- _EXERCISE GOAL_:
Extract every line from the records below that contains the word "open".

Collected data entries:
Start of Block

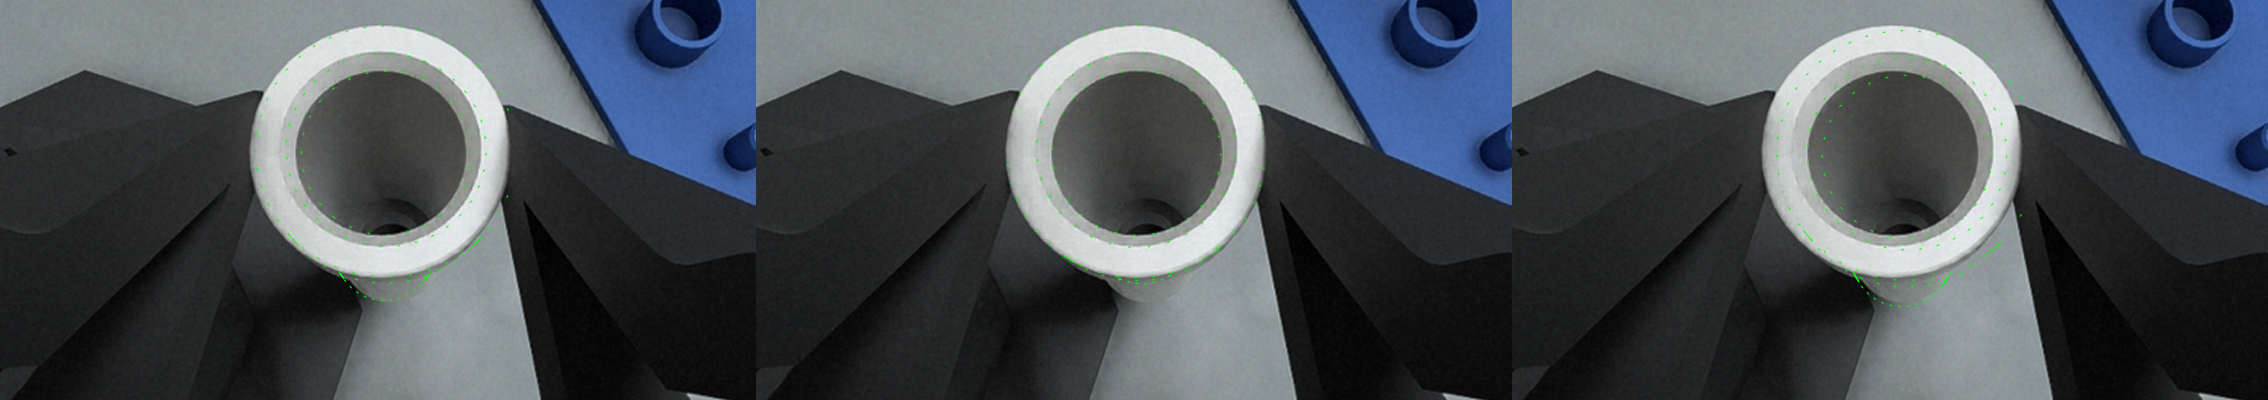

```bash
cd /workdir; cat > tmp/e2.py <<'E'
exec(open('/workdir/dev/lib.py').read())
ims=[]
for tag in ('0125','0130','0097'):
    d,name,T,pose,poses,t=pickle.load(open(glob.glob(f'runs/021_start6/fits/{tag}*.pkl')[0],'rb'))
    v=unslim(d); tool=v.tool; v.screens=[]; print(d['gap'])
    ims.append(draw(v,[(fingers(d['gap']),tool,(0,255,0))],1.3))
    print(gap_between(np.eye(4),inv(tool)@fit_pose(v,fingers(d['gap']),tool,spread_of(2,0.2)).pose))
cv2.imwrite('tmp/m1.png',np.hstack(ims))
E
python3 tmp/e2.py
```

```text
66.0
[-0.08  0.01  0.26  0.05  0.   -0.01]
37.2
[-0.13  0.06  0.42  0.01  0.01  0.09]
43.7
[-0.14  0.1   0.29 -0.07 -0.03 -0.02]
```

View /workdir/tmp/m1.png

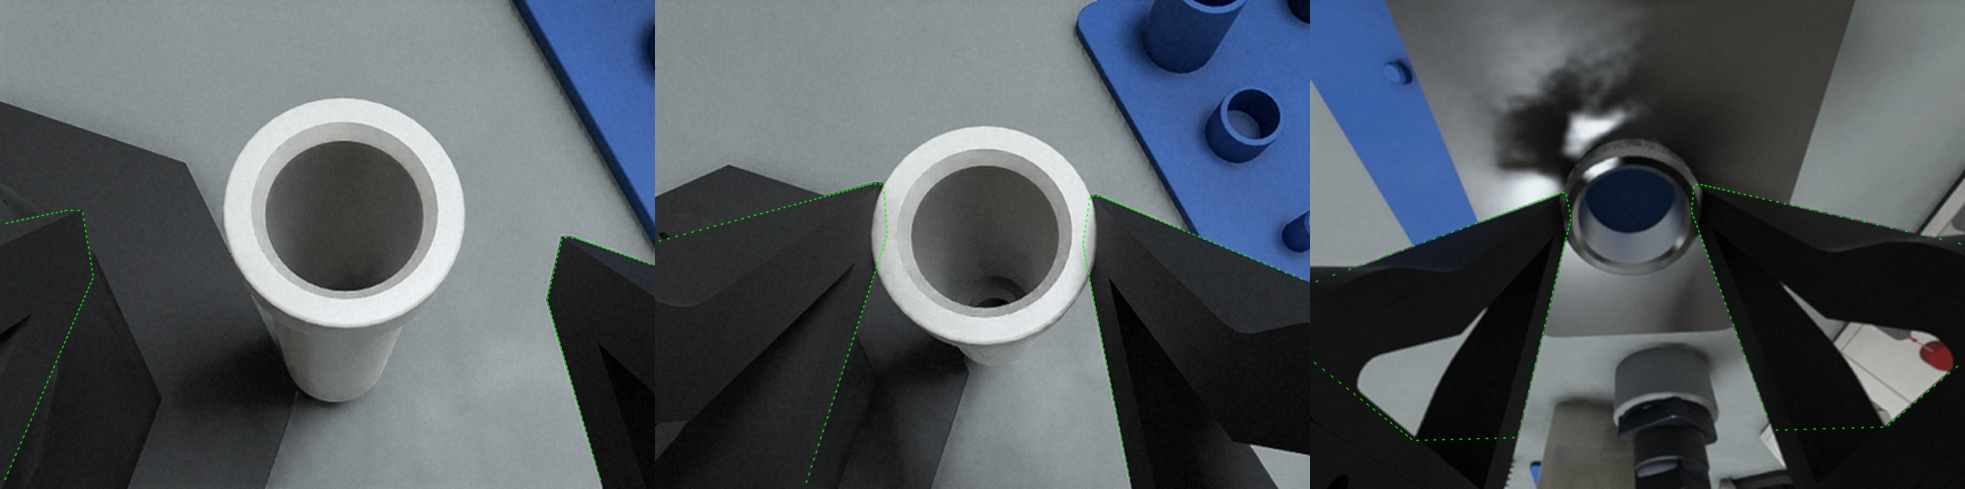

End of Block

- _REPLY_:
exec(open('/workdir/dev/lib.py').read())
    d,name,T,pose,poses,t=pickle.load(open(glob.glob(f'runs/021_start6/fits/{tag}*.pkl')[0],'rb'))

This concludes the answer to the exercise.